Friday, February 27, 2009

Ultrasound Update

So I went to the clinic today. The first thing they did was a pregnancy test, which was (obviously) positive. Then they asked me a lot of questions and then brought me back into the ultrasound room.
They did the abdominal ultrasound first, and you could see something in there, but it was hard to see. So then they did the transvaginal one, and it was a lot clearer.

The baby looks like a little shrimp, and it has a yolk sac. It looks like maybe it has arms too, and you could tell that it came from an egg in my left ovary. They measured it, and I can't remember how big it was, but it measured smaller than I thought - 6 weeks 4 days. Which means it still looks like a shrimp, and I have twelve extra days to deal with morning sickness.

My new due date is October 19. I am excited for only one reason - I will finally be pregnant at the right time to paint my belly to look like a pumpkin.

Thursday, February 26, 2009

Ultrasound Scheduled.

So tomorrow I need to go in for an ultrasound. Well I don't really need to, but since I'm breastfeeding, my cycles could be off and I might not really be eight weeks along. I might be six. Or ten. I don't know, because we didn't have any slip-ups with the birth control, so I don't know when I conceived.

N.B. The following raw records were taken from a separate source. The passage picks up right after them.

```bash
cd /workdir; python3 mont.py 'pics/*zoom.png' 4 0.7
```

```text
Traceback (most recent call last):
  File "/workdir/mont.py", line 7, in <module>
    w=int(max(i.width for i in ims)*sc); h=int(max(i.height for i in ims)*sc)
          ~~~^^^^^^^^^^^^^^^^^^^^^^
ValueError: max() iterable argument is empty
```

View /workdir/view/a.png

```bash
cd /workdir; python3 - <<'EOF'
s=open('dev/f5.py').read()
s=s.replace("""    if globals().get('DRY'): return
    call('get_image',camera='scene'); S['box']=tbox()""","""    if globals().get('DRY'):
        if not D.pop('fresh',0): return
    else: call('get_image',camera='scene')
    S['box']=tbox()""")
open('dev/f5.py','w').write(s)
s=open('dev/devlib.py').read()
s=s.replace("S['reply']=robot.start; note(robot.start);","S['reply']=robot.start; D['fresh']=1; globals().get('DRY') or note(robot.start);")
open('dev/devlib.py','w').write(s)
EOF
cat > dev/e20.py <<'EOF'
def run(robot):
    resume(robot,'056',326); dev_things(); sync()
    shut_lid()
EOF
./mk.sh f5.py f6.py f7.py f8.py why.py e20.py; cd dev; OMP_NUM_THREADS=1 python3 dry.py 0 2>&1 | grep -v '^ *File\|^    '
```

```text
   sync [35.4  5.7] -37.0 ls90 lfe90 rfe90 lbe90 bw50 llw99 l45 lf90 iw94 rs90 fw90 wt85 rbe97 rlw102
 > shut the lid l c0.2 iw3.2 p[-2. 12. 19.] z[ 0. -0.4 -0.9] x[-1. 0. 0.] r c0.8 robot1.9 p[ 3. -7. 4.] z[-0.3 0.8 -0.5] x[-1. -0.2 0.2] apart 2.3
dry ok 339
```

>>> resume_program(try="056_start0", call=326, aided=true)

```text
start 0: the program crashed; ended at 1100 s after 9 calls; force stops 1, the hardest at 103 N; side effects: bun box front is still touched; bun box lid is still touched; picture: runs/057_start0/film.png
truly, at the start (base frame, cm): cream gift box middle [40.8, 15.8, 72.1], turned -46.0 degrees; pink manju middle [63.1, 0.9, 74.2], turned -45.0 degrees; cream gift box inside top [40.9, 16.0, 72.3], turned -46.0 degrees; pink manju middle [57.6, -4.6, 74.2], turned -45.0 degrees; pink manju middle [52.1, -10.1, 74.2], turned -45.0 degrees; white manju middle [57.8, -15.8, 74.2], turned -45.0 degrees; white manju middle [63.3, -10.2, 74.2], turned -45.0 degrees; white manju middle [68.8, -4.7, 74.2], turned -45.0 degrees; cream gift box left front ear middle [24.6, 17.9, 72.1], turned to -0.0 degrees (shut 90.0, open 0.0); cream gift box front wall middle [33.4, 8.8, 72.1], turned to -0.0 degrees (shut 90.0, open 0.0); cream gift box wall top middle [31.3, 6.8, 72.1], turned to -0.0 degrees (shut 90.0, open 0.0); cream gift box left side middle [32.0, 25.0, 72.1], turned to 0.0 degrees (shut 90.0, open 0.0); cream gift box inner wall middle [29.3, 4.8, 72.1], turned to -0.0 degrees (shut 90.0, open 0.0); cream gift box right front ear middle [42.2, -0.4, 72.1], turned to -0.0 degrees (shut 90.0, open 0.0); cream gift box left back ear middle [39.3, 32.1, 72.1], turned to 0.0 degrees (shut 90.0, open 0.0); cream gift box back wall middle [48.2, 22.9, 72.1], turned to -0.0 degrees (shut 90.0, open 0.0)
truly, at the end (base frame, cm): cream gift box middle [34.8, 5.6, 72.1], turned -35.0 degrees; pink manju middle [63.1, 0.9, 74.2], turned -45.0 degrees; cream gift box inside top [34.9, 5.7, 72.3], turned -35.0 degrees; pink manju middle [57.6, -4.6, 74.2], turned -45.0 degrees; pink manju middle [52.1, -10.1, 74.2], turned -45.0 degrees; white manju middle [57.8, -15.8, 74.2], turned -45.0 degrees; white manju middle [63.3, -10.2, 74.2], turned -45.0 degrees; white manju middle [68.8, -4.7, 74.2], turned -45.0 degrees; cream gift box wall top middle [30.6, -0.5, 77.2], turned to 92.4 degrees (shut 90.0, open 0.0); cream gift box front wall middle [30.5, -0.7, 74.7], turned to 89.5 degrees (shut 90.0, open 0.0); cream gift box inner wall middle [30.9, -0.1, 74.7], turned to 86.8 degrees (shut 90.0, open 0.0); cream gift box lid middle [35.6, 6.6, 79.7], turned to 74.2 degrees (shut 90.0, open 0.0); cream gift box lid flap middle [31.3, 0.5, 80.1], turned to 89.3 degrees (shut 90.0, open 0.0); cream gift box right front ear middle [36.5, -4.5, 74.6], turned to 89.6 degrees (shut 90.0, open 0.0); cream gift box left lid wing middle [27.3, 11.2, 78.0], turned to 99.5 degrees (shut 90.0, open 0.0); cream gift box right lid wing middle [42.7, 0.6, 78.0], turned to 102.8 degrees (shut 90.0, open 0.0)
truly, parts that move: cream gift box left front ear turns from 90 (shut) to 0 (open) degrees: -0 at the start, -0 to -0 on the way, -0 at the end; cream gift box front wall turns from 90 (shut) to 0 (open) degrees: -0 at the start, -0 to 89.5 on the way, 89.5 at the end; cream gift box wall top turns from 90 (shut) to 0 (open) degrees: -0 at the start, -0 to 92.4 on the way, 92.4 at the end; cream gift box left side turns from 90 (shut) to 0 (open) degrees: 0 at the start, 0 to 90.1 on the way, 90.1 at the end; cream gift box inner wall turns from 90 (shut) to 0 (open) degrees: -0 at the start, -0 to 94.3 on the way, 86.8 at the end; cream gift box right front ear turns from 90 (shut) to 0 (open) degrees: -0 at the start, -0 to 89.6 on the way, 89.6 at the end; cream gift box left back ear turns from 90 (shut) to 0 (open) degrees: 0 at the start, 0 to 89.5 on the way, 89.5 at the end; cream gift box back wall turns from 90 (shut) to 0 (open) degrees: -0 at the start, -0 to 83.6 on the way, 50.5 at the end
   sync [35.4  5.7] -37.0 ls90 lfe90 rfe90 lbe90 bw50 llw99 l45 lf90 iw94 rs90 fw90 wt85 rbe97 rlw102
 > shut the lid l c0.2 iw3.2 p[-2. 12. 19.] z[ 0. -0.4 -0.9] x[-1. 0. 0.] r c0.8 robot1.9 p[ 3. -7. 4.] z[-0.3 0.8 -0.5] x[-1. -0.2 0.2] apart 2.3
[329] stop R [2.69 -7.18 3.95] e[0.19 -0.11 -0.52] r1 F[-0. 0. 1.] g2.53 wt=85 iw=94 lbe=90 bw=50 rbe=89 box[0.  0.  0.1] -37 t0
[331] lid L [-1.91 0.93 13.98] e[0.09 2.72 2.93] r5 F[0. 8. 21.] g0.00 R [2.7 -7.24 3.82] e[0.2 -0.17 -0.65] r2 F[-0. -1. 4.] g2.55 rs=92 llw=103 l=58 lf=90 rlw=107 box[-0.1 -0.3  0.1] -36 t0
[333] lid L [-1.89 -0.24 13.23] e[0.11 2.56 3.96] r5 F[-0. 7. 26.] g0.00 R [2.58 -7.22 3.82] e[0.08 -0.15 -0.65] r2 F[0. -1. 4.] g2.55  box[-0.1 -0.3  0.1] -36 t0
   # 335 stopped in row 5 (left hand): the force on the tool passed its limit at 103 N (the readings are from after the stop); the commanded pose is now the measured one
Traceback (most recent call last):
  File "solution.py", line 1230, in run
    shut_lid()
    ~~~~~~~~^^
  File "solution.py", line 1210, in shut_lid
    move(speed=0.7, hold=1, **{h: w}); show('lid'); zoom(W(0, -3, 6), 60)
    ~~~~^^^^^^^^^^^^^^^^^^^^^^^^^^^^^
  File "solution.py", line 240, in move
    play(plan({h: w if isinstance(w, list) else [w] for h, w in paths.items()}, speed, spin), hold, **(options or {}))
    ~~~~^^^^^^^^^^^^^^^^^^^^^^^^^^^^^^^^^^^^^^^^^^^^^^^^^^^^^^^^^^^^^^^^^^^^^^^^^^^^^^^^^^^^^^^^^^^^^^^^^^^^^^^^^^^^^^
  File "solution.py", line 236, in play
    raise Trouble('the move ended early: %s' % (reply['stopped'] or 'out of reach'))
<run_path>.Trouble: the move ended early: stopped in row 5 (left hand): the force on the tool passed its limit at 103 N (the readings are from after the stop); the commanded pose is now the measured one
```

The ultrasound is at 10:15 tomorrow morning and it's at the clinic. You know, the one for like pregnant teenagers? I felt so dumb when the lady was taking my information over the phone. I gave her my name and address and all, and then she needed my birthdate. I will be 27 in a little over a week, and when I told her my age she kind of paused. Then I laughed and said "I know, I know. Too old for something like this to happen." She was very nice after that. She said they actually get a lot of "older women." Yeah, cause, you know. Twenty-seven is so old.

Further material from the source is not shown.